I only question her moral backbone. A seriously determined person, the hell with the rest. Someone absolutley in love with her job above all.

I'll add, that today we see how media can manipulate the mindset of a whole country.
posted by alicesshoe at 4:12 PM on September 9, 2003


I thought I should mention here that the Nuba tribe episode doesnt exactly reflect well on her. They were originally photographed by George Rodger, one of the co-founders of Magnum. Riefenstahl requested the location from him. Rodger did not trust her motives and was afraid that commercial exploitation may destroy their culture. When he demurred, she offered money. When he still refused, she decided to look them up himself. She managed to enlist the help of Sudanese military ( longer descriptions in Russel Miller's book on Magnum and Martin davidson's comments on this page)
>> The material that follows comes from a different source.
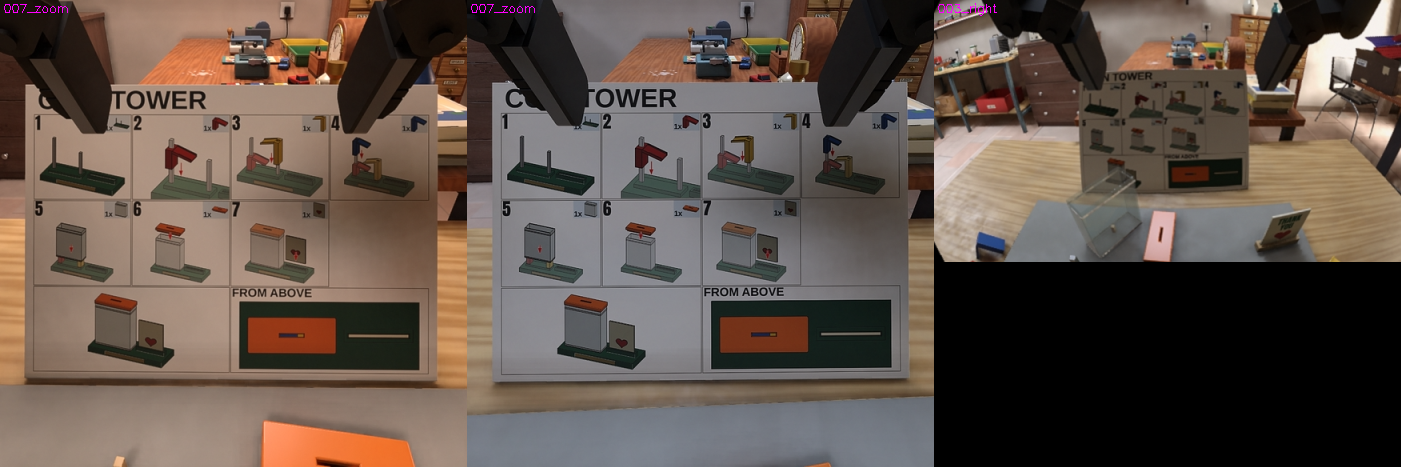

By all accounts, Riefenstahl staged those narratives, used Western beauty products otherwise unavailable in there to dress Nuba, chased away older tribe members who did not fit her idea of the virile Nuba and paid younger men to pose.She also apparently consorted with unsavory charecters in Sudan (here) who she felt could help her.

Her photography, as Rodger suspected, brought tourism to Nuba and destroyed their lifestyle (a good description here). But of course the profits that she made from those books ensured that she lived well for the rest of her life.

George Rodger was a great photographer and a good human being. (here and here). He apparently regretted for the rest of his life for what happened to the Nubas thanks to him.

From what I can see, she was basically an user and would have fed anything or anyone for her material success. That by itself does not matter, what matters is that it harmed people. Why is it so hard to admit that talented artists can also be terrible people?
posted by justlooking at 1:35 AM on September 10, 2003


matteo: After all, Speer was tried and he was an architect right?

Well, yeah -- but he was tried at Nuremberg for his role as Reich Minister for Armaments and War Production, and his enthusiastic (or, at least, unquestioning) use of slave and concentration camp labour. The Allies didn't haul him before the Tribunal just because he designed mediocre buildings.